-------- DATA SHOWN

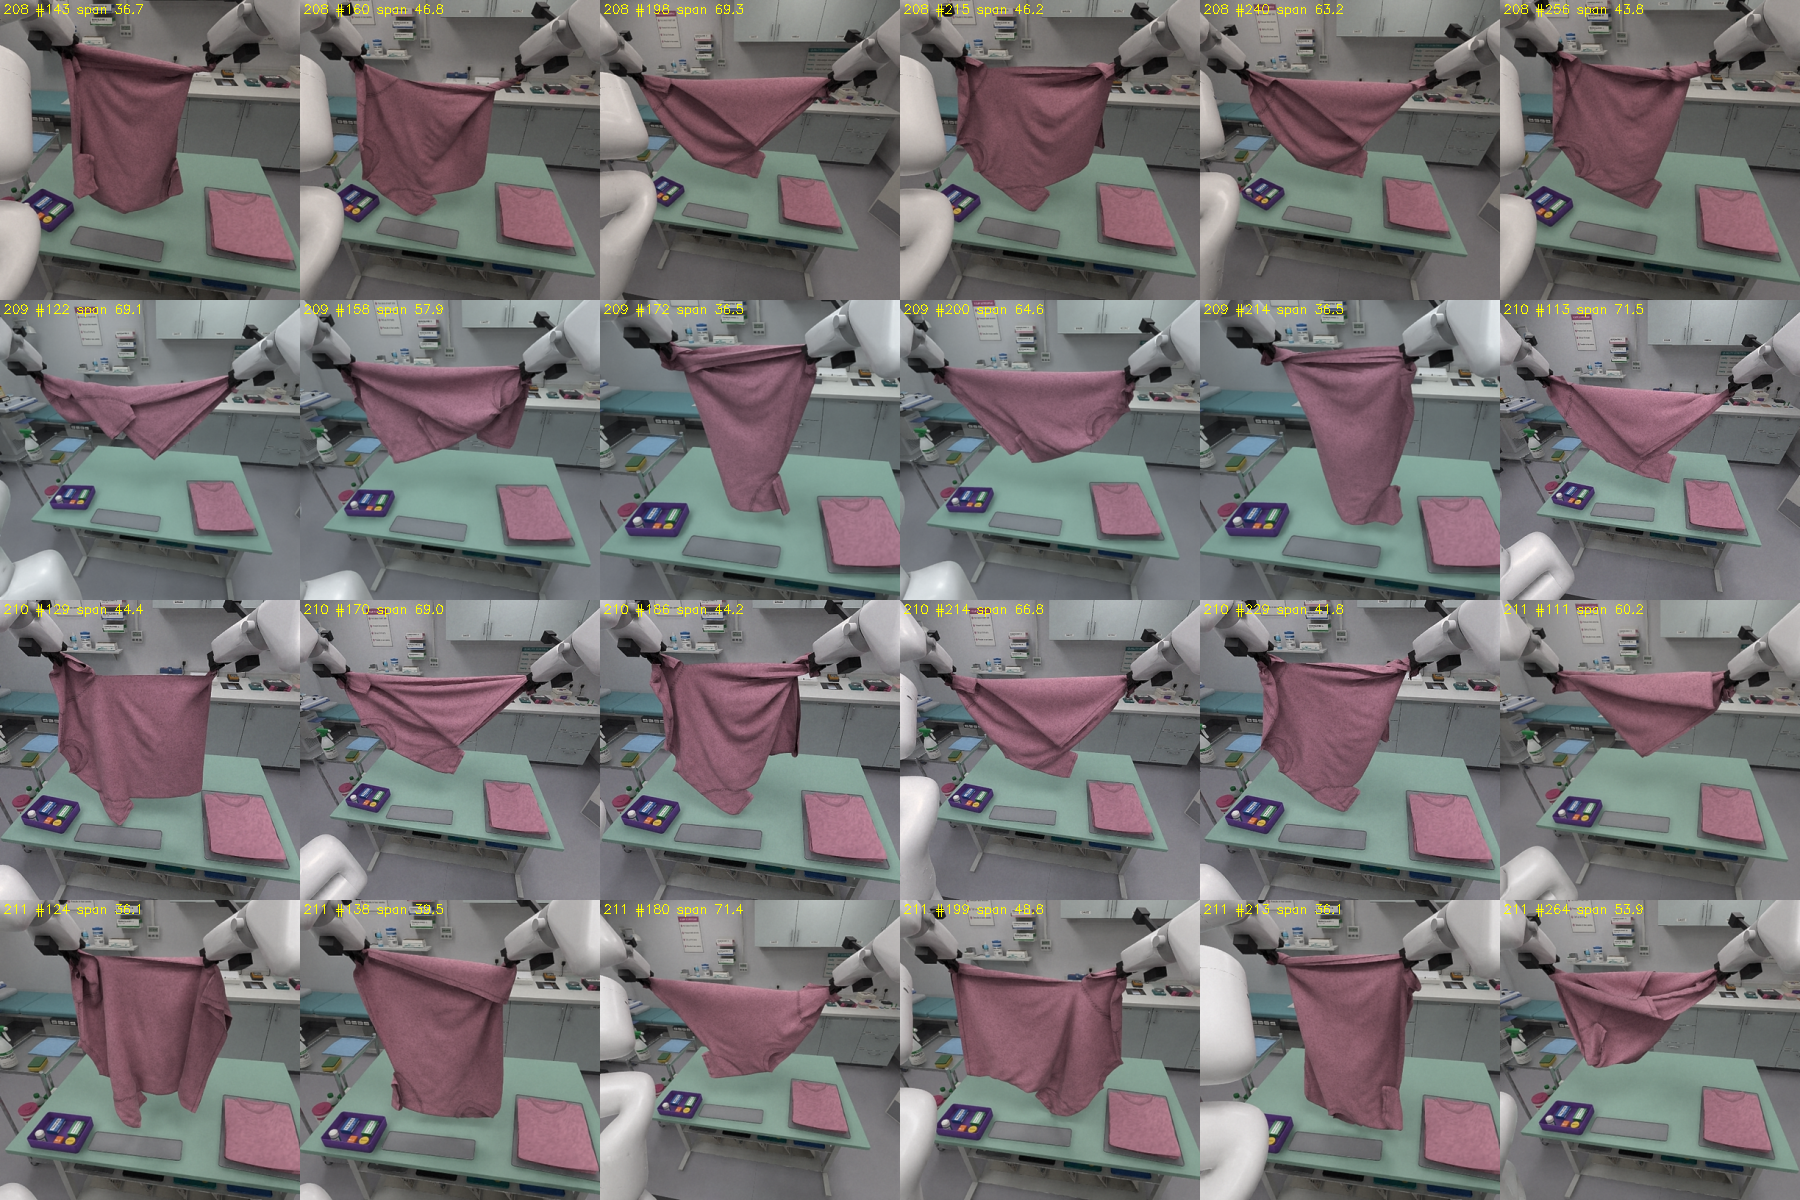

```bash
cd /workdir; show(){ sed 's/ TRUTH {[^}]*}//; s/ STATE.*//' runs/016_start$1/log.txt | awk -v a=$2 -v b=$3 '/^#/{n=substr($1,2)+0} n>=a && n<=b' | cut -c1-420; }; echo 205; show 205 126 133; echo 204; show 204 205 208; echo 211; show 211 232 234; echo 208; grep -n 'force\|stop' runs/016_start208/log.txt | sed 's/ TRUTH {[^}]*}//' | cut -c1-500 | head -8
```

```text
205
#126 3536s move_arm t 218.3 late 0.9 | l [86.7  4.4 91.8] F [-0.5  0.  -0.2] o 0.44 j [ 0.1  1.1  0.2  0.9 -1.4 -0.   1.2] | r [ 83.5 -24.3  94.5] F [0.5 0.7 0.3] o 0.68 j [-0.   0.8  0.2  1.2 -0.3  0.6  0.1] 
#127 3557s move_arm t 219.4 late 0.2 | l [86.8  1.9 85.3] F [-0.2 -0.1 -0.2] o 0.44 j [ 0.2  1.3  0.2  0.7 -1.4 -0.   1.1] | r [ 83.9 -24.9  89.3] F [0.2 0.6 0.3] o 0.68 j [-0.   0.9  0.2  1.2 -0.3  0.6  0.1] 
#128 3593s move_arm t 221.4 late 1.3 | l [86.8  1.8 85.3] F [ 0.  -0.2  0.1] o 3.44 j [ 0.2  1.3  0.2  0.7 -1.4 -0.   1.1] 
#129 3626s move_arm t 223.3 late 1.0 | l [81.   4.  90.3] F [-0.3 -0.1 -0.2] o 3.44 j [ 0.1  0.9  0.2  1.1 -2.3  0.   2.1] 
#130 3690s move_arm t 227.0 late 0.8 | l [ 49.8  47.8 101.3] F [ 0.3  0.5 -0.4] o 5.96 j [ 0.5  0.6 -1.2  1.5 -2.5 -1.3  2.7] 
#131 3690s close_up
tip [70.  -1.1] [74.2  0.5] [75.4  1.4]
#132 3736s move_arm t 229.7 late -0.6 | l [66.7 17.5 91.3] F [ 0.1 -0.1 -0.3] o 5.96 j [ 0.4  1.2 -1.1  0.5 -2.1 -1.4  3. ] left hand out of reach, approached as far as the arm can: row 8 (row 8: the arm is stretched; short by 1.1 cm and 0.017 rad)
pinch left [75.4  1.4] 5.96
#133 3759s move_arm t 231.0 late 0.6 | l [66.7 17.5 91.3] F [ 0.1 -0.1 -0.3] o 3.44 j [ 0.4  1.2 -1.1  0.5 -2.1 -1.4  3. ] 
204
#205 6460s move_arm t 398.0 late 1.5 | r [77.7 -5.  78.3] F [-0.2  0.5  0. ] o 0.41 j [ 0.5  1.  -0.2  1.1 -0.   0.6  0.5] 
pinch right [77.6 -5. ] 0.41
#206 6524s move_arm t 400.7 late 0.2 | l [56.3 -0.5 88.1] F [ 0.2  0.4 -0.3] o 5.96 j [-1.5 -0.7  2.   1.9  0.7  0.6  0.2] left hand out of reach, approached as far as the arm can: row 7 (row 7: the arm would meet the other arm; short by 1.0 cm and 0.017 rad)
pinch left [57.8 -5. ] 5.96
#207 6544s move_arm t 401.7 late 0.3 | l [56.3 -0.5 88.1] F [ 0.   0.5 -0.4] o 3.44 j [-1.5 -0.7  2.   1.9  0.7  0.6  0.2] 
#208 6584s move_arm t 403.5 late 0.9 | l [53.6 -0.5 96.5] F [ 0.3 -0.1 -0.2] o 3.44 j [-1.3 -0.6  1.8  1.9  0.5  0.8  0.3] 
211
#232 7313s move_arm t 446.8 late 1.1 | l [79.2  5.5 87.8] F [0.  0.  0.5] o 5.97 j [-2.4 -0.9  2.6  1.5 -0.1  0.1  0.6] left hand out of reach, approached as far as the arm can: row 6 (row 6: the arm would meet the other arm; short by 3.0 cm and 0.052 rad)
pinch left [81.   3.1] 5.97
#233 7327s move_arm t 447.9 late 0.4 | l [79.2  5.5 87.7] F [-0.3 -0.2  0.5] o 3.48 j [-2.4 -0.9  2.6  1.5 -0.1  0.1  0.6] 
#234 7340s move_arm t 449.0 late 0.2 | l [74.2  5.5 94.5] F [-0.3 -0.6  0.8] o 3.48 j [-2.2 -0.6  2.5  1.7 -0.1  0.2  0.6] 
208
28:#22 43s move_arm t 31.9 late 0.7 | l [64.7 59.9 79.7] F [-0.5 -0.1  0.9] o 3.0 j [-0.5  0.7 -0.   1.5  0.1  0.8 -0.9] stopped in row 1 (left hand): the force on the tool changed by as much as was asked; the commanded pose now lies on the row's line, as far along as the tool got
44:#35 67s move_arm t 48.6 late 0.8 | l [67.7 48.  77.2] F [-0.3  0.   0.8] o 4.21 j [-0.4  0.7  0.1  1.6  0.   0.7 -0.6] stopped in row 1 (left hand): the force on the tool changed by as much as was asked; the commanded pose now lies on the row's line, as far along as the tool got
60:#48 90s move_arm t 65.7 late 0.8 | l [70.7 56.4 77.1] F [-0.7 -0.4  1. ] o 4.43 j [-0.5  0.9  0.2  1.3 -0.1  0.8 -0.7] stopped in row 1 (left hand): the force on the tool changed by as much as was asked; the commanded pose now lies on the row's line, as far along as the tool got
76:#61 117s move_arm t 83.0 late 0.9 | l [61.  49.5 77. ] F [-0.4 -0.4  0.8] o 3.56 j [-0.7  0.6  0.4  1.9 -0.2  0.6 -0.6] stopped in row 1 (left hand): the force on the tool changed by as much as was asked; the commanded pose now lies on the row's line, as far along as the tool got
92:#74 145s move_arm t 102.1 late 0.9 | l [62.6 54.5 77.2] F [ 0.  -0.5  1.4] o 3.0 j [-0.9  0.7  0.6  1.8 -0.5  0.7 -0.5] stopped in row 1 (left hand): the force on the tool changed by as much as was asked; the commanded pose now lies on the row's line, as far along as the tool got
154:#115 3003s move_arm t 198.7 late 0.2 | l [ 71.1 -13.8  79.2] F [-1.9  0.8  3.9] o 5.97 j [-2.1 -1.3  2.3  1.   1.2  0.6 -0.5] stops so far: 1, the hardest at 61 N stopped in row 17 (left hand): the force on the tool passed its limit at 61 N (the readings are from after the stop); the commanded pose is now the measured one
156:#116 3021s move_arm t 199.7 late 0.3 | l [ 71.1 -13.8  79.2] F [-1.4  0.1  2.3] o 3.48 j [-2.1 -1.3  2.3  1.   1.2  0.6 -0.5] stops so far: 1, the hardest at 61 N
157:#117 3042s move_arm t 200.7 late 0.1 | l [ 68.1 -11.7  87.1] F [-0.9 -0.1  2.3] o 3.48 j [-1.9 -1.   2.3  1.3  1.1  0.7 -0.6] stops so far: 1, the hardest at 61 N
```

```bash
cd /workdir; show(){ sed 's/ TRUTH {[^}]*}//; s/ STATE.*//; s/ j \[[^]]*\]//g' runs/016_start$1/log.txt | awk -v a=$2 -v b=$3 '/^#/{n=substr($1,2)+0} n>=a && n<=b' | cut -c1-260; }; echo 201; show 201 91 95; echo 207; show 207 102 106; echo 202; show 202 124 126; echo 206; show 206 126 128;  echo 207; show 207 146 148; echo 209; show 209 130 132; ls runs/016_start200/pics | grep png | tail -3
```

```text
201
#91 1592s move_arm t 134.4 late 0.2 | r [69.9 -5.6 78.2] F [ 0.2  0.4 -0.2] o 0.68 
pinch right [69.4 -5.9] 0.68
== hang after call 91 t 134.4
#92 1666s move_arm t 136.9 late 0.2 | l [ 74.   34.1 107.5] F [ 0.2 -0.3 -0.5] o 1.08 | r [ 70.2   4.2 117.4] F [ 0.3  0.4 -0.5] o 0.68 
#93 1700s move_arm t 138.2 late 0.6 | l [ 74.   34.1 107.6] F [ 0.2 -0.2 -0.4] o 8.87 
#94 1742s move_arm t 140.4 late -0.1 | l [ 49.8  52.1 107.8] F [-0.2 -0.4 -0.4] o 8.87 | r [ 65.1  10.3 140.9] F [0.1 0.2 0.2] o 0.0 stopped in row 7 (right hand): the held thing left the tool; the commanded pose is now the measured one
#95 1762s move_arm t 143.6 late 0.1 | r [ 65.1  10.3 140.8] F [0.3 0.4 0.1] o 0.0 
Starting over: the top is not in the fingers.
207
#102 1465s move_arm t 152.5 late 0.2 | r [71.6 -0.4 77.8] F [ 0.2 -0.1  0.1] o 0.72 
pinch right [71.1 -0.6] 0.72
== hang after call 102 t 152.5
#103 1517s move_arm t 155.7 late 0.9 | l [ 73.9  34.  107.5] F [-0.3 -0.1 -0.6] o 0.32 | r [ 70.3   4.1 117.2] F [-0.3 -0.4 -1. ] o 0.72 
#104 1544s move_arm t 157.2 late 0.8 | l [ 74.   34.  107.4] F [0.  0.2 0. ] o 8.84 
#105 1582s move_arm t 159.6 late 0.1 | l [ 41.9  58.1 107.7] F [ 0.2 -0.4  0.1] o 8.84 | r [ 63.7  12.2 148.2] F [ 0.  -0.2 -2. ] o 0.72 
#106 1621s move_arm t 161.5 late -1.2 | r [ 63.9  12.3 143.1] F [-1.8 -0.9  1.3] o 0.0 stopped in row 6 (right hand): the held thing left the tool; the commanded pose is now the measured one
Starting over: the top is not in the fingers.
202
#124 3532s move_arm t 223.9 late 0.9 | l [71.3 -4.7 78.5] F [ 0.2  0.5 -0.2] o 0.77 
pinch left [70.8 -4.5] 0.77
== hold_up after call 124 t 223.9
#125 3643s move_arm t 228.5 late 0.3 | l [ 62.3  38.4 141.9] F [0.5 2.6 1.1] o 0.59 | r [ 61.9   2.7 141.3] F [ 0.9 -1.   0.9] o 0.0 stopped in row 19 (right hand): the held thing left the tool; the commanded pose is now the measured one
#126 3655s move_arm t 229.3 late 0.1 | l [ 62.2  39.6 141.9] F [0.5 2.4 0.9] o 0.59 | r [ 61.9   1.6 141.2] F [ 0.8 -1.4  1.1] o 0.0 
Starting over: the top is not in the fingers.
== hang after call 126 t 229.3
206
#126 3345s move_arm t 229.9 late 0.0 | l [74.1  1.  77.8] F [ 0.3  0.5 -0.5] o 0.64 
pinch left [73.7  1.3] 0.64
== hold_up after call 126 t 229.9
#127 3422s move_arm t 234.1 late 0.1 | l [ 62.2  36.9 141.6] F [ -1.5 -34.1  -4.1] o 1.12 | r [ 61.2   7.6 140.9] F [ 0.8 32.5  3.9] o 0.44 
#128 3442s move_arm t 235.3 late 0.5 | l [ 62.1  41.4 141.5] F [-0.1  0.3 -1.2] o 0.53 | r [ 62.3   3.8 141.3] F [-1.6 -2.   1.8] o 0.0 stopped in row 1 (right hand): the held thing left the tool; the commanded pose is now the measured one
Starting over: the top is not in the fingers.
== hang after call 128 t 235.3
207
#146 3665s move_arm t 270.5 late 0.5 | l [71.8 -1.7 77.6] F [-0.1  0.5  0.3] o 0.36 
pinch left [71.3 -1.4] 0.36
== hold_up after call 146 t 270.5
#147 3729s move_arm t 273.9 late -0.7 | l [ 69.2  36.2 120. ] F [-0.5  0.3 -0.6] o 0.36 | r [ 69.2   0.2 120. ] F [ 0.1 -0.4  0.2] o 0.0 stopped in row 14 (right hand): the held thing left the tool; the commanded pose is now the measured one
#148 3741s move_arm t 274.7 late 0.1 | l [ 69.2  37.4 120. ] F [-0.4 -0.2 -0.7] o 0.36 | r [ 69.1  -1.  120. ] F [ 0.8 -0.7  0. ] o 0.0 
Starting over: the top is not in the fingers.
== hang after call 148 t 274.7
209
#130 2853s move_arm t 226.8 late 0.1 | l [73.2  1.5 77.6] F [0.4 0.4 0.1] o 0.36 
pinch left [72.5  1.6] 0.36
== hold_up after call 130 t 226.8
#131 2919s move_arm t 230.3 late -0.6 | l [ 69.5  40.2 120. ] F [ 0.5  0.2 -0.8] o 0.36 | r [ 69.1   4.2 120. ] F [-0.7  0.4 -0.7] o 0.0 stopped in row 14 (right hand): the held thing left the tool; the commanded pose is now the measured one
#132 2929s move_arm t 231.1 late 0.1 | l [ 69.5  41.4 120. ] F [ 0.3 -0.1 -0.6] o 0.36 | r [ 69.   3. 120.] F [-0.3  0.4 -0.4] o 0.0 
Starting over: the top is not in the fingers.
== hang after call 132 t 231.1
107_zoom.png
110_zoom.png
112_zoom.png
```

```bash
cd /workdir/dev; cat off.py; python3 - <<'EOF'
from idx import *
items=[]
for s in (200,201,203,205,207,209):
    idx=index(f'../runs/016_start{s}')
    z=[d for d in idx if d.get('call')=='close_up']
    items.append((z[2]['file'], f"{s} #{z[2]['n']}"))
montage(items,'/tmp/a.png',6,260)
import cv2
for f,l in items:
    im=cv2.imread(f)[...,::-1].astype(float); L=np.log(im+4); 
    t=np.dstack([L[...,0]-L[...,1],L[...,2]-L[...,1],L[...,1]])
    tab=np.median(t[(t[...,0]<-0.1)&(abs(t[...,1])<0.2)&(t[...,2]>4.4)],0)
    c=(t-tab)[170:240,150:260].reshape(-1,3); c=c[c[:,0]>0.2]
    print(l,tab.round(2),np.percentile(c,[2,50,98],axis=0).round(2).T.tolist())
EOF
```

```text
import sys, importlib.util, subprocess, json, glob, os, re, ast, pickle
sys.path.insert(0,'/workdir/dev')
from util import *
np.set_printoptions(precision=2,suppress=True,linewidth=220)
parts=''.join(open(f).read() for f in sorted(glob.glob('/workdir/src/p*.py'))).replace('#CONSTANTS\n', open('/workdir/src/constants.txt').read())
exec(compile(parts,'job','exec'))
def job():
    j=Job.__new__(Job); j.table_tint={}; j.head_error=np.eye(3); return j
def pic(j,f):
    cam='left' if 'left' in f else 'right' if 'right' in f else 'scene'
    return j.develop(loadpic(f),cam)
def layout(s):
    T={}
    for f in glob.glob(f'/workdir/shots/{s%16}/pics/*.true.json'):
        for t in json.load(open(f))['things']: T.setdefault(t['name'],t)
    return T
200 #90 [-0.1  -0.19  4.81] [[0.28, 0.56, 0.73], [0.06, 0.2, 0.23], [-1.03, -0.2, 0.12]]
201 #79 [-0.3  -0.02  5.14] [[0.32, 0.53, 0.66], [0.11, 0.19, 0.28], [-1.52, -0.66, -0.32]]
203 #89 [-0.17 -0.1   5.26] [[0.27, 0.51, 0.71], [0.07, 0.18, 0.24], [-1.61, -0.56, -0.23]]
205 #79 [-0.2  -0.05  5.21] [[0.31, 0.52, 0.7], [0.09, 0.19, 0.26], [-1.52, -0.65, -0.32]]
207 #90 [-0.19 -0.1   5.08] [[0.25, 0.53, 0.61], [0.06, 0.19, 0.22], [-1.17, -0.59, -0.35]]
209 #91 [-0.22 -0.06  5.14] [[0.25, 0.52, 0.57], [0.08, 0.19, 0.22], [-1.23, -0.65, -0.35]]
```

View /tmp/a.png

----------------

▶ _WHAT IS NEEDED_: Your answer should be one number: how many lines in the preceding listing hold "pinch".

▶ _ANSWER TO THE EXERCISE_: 10